Les DRH sont davantage préoccupées par la préservation de l’équilibre entre la vie professionnelle et personnelle : « C’est encore plus difficile lorsque les salariés sont en télétravail de savoir si la charge du travail du collaborateur n’est pas trop lourde », indique Eric Varache. D’autant que plusieurs études ont démontré que certains salariés multipliaient les heures lorsqu’ils étaient en télétravail : « Ils ont tendance à garder plein de dossiers à traiter pendant leurs "tracances", car ils savent qu’ils seront moins importunés qu’au bureau », observe Servane Petit. Pour éviter que les salariés restent trop connectés dans le jardin ou sur une terrasse, de plus en plus d’entreprises ne prévoient pas de réunion avant 9 heures ni après 18 heures.

Un problème d’iniquité entre les salariés

Autre souci : tous des salariés ne sont pas égaux face aux « tracances ». « Les services informatique, accueil ou administration du personnel ne sont pas autorisés à prendre plus d’un jour de télétravail, ce qui crée un problème d’iniquité entre les collaborateurs que l’on ne peut pas résoudre. Même si on fait de la pédagogie sur le sujet, cela crée parfois des tensions », témoigne Eric Varache. Une difficulté à laquelle Servane Petit est confrontée : « Les services logistique et les commerciaux ont besoin d’être sur site ou chez les clients. Ce n’est pas toujours facile pour eux de voir leurs collègues de bénéficier d’une souplesse d’organisation qui n’est pas possible pour eux », souligne-t-elle. Dernier petit point noir des « tracances » : « Les difficultés de connexion Internet dans certains lieux de villégiature, avec des visios qui plantent », relève Jonathan Gilbert.
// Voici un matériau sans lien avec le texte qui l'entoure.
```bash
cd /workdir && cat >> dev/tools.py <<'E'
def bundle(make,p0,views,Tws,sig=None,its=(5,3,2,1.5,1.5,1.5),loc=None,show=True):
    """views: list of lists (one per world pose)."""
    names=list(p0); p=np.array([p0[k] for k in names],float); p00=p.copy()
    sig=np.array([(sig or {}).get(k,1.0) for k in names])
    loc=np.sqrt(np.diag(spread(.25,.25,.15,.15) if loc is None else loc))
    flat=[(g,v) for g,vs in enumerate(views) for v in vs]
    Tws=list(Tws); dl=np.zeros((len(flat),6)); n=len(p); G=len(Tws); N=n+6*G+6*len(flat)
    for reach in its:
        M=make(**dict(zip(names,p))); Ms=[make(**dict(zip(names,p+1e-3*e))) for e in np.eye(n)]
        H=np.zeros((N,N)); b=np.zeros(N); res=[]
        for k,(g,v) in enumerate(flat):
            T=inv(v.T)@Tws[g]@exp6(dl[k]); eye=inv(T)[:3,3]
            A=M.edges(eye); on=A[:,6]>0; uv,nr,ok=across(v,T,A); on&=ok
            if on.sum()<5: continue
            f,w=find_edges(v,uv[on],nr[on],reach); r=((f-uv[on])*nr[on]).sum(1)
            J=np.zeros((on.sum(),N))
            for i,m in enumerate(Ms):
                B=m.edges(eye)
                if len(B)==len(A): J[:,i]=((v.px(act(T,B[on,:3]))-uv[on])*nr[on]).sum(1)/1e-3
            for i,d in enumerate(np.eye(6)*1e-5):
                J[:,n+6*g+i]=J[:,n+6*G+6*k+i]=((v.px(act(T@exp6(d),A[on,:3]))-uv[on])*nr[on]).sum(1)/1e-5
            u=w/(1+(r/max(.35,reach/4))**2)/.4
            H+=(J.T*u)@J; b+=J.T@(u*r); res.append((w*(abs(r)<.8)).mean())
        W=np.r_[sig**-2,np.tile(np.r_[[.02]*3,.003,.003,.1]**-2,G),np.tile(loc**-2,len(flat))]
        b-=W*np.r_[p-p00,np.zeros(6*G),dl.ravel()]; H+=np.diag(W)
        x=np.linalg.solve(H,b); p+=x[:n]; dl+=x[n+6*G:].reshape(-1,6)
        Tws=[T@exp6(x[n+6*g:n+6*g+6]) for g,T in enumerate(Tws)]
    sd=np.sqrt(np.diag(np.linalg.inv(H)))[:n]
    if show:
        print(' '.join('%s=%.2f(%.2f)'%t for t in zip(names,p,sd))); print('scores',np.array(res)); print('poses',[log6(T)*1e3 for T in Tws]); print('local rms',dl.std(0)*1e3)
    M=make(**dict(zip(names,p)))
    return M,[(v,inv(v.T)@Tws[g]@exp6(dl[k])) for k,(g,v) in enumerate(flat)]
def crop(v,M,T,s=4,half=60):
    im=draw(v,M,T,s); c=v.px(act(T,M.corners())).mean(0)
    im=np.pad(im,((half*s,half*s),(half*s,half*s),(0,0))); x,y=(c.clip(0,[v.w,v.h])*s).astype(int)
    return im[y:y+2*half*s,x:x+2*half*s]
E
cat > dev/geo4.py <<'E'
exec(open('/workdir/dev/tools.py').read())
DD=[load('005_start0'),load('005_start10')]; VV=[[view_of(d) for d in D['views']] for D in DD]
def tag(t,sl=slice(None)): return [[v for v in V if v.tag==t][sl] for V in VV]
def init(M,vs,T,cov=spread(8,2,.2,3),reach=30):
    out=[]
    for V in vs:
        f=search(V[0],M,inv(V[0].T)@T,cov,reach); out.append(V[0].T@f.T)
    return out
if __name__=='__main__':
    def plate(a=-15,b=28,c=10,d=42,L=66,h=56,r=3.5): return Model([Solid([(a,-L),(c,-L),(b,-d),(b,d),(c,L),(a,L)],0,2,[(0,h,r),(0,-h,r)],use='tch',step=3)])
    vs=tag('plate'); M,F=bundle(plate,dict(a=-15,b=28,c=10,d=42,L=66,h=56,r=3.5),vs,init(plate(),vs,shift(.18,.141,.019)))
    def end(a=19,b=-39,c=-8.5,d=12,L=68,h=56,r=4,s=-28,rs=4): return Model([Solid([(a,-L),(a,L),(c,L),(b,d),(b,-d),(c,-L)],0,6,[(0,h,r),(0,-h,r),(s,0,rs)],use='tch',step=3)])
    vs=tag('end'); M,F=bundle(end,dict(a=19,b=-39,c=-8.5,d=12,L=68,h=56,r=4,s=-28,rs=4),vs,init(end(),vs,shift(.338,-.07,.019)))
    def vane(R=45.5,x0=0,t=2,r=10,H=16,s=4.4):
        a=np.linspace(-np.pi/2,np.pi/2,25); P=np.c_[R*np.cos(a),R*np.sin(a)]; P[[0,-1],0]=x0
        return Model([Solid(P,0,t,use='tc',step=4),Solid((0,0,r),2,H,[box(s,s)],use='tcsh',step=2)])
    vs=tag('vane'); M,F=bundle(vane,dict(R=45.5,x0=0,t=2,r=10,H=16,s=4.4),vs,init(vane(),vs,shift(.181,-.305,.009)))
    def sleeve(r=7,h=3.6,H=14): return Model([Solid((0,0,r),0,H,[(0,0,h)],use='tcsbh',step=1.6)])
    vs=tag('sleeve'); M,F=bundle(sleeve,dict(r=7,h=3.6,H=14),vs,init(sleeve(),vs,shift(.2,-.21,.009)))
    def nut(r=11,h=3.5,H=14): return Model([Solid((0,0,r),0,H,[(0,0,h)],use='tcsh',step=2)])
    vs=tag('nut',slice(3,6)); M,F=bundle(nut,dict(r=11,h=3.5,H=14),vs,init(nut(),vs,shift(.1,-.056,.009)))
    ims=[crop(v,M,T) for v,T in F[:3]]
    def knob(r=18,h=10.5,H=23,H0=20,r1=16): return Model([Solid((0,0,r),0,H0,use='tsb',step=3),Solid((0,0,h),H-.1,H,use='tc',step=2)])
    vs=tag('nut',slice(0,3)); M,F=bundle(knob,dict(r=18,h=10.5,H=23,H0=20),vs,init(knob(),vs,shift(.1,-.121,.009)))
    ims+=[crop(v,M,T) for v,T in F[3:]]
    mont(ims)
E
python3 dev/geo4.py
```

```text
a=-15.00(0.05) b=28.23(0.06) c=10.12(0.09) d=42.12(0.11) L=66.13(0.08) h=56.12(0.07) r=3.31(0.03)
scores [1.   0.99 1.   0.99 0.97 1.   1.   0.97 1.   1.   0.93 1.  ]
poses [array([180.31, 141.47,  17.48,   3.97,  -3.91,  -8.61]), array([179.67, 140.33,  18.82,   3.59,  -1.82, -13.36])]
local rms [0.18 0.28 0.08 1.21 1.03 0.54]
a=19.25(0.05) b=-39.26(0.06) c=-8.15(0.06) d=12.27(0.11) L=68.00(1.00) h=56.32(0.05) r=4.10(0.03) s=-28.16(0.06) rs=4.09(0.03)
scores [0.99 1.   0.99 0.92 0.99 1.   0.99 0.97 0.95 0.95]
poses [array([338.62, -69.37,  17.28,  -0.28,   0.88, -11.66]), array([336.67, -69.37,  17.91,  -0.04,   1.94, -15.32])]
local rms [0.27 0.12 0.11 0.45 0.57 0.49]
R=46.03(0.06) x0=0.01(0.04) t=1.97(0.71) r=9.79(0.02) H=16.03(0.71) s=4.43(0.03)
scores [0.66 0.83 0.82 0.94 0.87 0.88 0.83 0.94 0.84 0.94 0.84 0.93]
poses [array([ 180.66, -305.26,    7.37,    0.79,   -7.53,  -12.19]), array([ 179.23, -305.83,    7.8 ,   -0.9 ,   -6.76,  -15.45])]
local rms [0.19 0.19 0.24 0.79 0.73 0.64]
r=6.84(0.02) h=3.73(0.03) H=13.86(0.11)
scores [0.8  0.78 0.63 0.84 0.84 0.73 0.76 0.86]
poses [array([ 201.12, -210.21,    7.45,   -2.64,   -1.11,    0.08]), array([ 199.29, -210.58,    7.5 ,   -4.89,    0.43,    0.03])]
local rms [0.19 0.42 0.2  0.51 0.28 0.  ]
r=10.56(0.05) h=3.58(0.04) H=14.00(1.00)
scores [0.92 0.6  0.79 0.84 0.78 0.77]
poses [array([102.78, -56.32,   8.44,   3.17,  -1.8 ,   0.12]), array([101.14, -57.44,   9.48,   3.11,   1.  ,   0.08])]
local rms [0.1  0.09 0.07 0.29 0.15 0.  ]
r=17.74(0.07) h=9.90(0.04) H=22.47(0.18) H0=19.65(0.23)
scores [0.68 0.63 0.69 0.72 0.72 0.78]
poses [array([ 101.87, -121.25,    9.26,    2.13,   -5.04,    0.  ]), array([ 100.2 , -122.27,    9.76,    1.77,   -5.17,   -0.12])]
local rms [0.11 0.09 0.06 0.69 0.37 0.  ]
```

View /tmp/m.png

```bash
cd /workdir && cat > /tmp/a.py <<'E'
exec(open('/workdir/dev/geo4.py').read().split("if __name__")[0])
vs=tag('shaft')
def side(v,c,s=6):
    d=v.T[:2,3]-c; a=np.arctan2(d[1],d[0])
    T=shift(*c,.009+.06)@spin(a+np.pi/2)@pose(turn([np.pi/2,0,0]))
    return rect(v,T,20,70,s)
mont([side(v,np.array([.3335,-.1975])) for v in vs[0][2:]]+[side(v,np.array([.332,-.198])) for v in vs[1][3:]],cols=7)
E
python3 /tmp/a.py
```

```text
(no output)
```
Des désagréments qui ne feront pourtant pas changer de cap les entreprises concernant les « tracances ». Car les bénéfices du système sont jugés supérieurs. « La charge mentale des salariés est libérée grâce à ce système. C’est clairement un facteur d’attractivité et de rétention de nos collaborateurs », indique Claire Degueil. Et grâce aux « tracances » de fin d’été, les salariés gardent le bénéfice de leur congé plus longtemps, note Eric Varache : « La reprise du travail se fait en douceur, ce qui rend plus sereine la rentrée en présentiel ».

*Cette enquête a été conduite auprès de 2.108 répondants, salariés de 18 à 65 ans en France, du 22 au 23 mars 2023.